Он прошел арку, вошел во двор, и у черного хода в «молочный» (дом его возле «Детского мира» носил в честь магазина в первом этаже название «Молоко»), у распахнутого задка автофургона, один из грузчиков, вытягивающих крючками пустые ящики, пьяновато знакомо залыбившись, помахал ему рукою в рваной верхонке:

- Привет инженерам!

Это был Расторгуев. Толик Расторгуев с энергофака, ярчайший пример яминского мастурбантства послевоенного поколения.

- Весна нешто? - В одно небрежное касание профессионала сбрасывая в ячейку ящик, хрипло-весело крикнул Расторгуй. - Или ишшо вернется, Паш?

Двух верхних зубов у Расторгуя не было сбоку, язык как-то по-собачьи выталкивался то и дело в эту дыру, и поэтому, наверно, Расторгуй слегка шепелявил, скрывая дефект народным, как ему, видно, казалось, выговором.

- Ишшо да! - В тон ему весело подтвердил Паша, подумавши, что Расторгуй народничает еще и из гордости, не смиряясь с судьбой.

Он поприветливее, как можно приветливее помахал Толику рукою - бывай, дескать, старик! Извини, спешу немножко. И тот, Расторгуй, отлично его понял, понимающе кивнув.

Расторгуй был предтечею Жени Мытарева, на класс старше. У него не было Жениного баритона, он был шептун, но моду, с обычным запозданием приплывшую наконец в Яминск из столиц - интимно-проникновенно о каком-нибудь дыме сигарет и что «что-то не так, не так, что-то не удалось», - моду петь под гитару, нашептывая и «вводя в состояние», завел в школе именно он. Потом, окончательно «войдя», Расторгуй вообразил, что до безумия любит девочку из собственного класса, которая лучше всех пела под его гитару, приходил с гитарой под ее окна ранними ночами, замучил до посинения этой романтикой, отчаялся, стал запиваться… Ну и прочее…

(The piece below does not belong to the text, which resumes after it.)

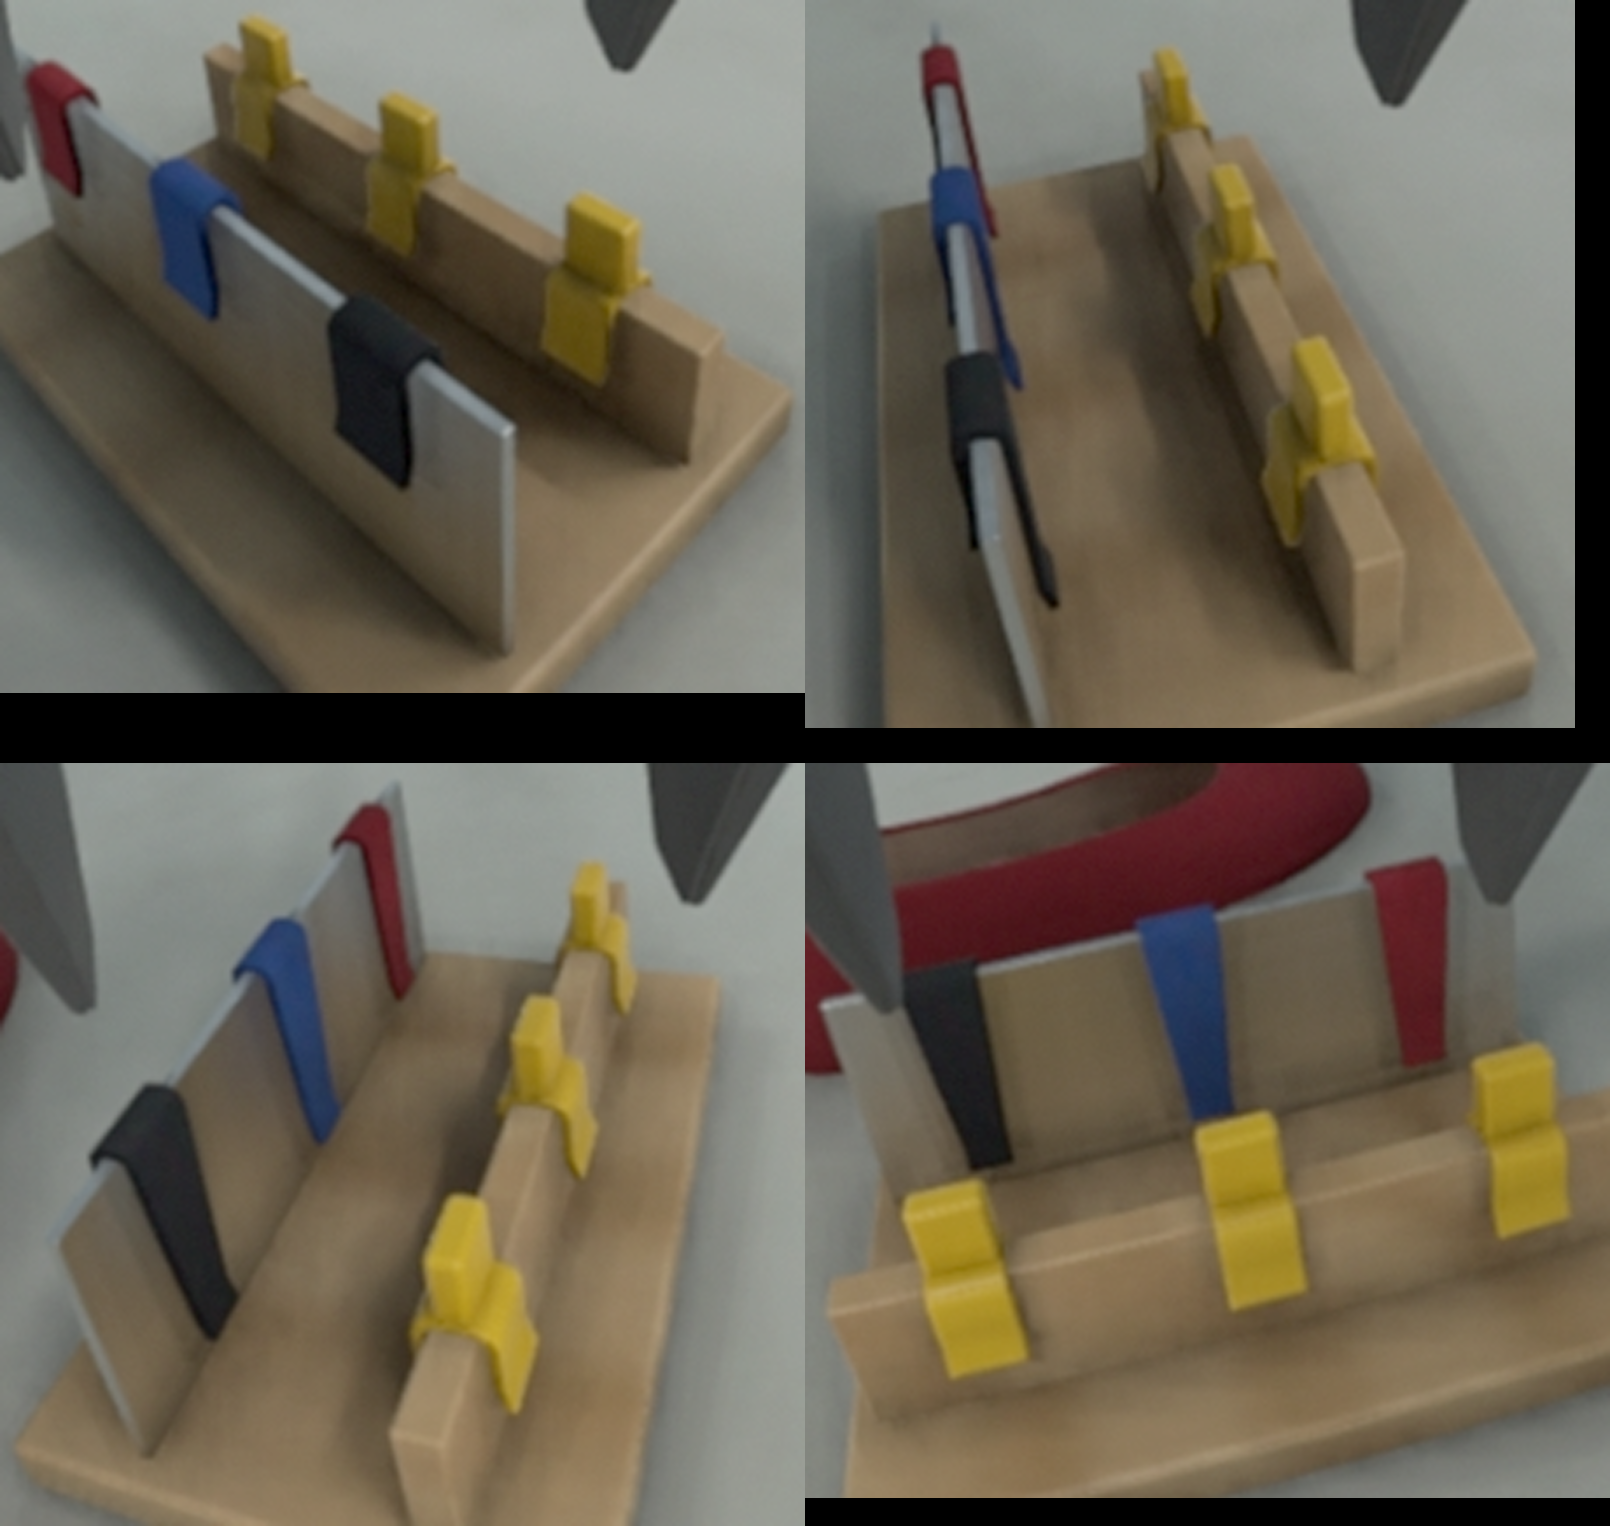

У подъездной двери, у наборного, врезанного общественностью замка переминалась на высоких каблуках пышноволосая с медным отливом женщина. Алый, чудовищной длины маникюрный ноготь замер как раз на цифре «7», когда Паша, привыкший к подобным явлениям у своего подъезда, по-свойски спросил: ну что, дескать, не получается немножечко?

- Да вот… - с нарождающейся женской усмешкой в глазах, обернулась та на мужской, всегда, как видно, приятный ей голос. И оба они одновременно вздрогнули. Это была Кармен.